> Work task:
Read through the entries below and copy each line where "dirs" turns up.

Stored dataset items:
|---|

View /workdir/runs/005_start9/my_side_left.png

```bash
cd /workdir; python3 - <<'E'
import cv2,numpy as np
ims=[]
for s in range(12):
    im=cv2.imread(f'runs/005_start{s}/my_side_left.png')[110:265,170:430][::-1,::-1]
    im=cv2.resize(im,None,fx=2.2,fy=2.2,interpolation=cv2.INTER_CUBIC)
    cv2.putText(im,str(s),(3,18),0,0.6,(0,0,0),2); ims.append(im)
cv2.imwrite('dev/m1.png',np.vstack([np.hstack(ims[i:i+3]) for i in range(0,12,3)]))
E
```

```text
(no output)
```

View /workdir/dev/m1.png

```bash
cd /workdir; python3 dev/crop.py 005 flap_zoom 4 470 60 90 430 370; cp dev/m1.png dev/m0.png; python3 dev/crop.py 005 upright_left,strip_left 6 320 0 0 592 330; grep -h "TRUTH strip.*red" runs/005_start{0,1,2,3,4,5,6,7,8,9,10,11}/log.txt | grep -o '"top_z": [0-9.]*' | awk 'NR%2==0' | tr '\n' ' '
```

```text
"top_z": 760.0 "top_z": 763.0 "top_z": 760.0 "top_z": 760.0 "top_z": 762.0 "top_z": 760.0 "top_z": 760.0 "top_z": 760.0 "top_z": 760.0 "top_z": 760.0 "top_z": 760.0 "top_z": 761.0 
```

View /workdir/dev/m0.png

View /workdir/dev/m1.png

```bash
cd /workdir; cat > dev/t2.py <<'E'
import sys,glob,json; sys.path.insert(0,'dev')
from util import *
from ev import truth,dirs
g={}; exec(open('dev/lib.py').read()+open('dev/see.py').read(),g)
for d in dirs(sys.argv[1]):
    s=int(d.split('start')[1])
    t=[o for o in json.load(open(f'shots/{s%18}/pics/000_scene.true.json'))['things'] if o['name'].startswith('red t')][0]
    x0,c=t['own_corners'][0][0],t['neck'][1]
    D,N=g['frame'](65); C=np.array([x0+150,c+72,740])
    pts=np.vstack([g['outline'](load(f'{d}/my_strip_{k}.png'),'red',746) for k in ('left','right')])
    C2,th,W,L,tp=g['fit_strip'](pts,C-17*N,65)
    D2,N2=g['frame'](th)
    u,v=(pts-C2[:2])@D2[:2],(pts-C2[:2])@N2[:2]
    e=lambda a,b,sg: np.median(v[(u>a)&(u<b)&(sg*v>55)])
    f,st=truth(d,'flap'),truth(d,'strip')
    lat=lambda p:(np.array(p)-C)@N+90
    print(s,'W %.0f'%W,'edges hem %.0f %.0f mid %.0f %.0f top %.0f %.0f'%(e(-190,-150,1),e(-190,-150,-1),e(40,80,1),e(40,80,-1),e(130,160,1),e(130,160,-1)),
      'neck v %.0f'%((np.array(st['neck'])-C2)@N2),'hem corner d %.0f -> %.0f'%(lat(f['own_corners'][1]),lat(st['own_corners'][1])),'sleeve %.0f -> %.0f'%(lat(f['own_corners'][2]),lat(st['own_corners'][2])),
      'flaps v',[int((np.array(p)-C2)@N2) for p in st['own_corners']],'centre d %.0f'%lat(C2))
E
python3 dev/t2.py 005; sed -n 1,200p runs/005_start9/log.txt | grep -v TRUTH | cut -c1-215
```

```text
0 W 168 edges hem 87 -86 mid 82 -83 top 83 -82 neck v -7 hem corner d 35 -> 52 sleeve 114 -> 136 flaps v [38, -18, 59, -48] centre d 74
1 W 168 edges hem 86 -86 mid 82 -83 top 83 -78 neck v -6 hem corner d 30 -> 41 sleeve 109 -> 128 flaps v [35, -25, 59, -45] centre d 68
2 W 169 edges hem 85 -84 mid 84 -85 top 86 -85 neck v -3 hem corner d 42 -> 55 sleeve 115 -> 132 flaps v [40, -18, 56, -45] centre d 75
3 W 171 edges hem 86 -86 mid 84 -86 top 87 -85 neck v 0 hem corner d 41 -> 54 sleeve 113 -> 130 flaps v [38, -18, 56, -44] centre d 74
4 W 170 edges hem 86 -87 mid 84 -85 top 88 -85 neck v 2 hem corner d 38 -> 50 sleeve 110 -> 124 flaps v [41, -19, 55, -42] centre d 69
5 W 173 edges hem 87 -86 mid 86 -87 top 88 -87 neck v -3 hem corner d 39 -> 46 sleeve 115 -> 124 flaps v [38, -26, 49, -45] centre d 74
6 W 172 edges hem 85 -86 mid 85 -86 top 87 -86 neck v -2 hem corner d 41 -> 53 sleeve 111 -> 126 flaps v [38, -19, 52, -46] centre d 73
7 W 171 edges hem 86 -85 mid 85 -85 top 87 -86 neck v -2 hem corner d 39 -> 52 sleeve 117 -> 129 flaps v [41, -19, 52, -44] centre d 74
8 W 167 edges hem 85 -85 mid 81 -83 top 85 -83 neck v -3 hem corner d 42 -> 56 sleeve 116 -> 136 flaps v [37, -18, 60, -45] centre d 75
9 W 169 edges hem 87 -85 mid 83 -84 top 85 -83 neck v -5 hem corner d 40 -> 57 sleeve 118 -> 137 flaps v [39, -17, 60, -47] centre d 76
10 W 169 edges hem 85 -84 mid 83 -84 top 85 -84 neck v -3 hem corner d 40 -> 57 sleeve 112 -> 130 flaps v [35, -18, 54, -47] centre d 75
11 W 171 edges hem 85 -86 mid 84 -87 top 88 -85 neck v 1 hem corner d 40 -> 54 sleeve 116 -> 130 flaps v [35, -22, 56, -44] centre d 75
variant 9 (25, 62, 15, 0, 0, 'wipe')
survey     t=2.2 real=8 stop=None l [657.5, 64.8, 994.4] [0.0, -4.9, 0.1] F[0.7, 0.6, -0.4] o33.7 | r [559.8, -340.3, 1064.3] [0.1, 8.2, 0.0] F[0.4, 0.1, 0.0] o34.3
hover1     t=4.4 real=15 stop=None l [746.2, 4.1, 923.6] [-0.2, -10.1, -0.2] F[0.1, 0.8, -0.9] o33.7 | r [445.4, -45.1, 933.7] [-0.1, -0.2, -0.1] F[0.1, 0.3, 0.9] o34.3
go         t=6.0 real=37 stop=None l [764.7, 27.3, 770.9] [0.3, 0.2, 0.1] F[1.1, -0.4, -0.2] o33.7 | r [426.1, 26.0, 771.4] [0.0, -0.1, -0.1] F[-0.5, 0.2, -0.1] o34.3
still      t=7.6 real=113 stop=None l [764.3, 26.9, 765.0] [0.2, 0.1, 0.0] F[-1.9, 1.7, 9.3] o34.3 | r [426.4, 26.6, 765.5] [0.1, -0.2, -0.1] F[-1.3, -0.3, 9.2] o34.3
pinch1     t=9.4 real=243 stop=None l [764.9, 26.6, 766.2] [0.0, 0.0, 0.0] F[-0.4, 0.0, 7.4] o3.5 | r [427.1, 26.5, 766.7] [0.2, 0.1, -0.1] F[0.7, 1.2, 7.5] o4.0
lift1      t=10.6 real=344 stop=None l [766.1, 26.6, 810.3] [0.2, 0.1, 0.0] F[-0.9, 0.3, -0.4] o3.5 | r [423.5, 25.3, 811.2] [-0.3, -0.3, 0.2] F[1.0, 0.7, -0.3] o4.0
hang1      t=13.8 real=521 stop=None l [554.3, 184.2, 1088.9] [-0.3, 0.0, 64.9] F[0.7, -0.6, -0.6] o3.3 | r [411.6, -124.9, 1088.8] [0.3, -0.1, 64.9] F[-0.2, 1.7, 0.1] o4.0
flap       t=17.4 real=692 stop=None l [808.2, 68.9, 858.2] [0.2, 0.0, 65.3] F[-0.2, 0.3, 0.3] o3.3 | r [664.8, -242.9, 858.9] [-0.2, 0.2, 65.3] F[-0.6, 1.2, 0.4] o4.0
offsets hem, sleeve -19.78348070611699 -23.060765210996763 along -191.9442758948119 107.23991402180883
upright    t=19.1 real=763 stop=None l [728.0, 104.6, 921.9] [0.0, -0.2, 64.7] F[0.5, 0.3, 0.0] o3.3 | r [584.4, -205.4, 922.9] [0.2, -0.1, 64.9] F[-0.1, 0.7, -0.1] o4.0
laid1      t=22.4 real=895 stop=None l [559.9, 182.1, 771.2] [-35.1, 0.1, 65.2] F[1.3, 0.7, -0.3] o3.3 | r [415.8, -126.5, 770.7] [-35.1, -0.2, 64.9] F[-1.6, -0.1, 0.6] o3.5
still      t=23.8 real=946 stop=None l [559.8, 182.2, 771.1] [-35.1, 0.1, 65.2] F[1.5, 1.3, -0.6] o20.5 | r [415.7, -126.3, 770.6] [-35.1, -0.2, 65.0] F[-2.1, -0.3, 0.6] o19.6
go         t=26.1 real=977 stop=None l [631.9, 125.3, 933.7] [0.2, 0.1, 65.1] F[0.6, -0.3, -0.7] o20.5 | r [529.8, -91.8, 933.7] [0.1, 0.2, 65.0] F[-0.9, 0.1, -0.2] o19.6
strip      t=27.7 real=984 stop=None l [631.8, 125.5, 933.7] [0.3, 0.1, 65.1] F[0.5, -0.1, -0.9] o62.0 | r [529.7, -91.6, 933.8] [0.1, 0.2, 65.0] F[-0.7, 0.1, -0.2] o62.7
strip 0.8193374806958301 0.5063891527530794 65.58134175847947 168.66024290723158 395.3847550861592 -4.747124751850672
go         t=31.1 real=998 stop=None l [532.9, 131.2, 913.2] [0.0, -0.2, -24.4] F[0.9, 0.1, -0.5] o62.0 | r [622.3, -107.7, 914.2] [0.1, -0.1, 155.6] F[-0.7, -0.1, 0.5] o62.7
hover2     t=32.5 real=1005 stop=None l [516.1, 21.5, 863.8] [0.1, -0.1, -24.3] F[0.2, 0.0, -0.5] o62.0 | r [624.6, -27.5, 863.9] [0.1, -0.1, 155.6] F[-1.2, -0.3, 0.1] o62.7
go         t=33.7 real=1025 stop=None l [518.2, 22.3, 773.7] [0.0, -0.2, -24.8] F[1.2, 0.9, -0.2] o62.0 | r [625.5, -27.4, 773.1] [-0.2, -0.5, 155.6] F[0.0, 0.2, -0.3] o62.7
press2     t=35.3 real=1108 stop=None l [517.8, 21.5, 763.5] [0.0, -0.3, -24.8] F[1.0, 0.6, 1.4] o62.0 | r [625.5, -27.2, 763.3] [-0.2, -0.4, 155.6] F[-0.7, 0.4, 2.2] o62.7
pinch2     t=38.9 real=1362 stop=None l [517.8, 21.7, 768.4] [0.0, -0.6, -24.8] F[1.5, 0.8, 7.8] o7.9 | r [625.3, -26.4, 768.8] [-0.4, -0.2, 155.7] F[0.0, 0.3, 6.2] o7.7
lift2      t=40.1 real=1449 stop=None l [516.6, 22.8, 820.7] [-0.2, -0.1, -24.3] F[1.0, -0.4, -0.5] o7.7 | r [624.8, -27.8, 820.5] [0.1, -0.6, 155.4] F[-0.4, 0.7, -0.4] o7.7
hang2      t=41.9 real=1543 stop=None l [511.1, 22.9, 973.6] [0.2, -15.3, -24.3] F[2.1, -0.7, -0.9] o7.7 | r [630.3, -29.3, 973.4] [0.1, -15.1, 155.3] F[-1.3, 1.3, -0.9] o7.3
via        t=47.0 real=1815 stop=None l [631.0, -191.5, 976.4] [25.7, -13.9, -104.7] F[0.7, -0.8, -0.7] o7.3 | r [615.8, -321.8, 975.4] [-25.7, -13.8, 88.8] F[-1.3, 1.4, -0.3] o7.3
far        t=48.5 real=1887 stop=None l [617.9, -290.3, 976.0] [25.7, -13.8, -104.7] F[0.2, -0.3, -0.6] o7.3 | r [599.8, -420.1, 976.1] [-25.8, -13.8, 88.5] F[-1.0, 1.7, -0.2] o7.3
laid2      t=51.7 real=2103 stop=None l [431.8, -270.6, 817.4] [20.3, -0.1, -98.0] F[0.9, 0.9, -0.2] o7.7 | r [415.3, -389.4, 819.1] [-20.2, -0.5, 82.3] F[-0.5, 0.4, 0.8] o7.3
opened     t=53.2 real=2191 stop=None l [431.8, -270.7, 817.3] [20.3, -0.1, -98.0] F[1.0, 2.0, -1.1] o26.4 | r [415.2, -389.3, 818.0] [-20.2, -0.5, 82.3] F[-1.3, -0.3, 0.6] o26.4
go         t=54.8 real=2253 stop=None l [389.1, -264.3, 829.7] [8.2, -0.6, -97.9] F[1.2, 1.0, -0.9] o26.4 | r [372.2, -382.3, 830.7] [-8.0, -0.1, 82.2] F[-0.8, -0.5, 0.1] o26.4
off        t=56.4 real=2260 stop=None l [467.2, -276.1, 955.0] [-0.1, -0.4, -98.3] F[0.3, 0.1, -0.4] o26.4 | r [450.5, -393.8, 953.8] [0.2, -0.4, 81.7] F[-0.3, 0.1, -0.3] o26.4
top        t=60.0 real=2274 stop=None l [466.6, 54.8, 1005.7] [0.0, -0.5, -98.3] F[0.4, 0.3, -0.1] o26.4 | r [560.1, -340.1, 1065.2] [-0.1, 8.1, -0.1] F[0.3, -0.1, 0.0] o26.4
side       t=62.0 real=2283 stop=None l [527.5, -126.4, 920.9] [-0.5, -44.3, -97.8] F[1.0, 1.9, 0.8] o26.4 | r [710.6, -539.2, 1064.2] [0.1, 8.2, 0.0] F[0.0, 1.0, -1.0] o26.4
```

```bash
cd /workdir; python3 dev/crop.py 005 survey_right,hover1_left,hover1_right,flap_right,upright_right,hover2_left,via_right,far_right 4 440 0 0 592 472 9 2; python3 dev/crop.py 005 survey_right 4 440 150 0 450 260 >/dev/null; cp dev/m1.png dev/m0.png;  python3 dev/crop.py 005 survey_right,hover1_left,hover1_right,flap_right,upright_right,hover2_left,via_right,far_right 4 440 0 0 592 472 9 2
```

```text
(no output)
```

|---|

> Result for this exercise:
from ev import truth,dirs
for d in dirs(sys.argv[1]):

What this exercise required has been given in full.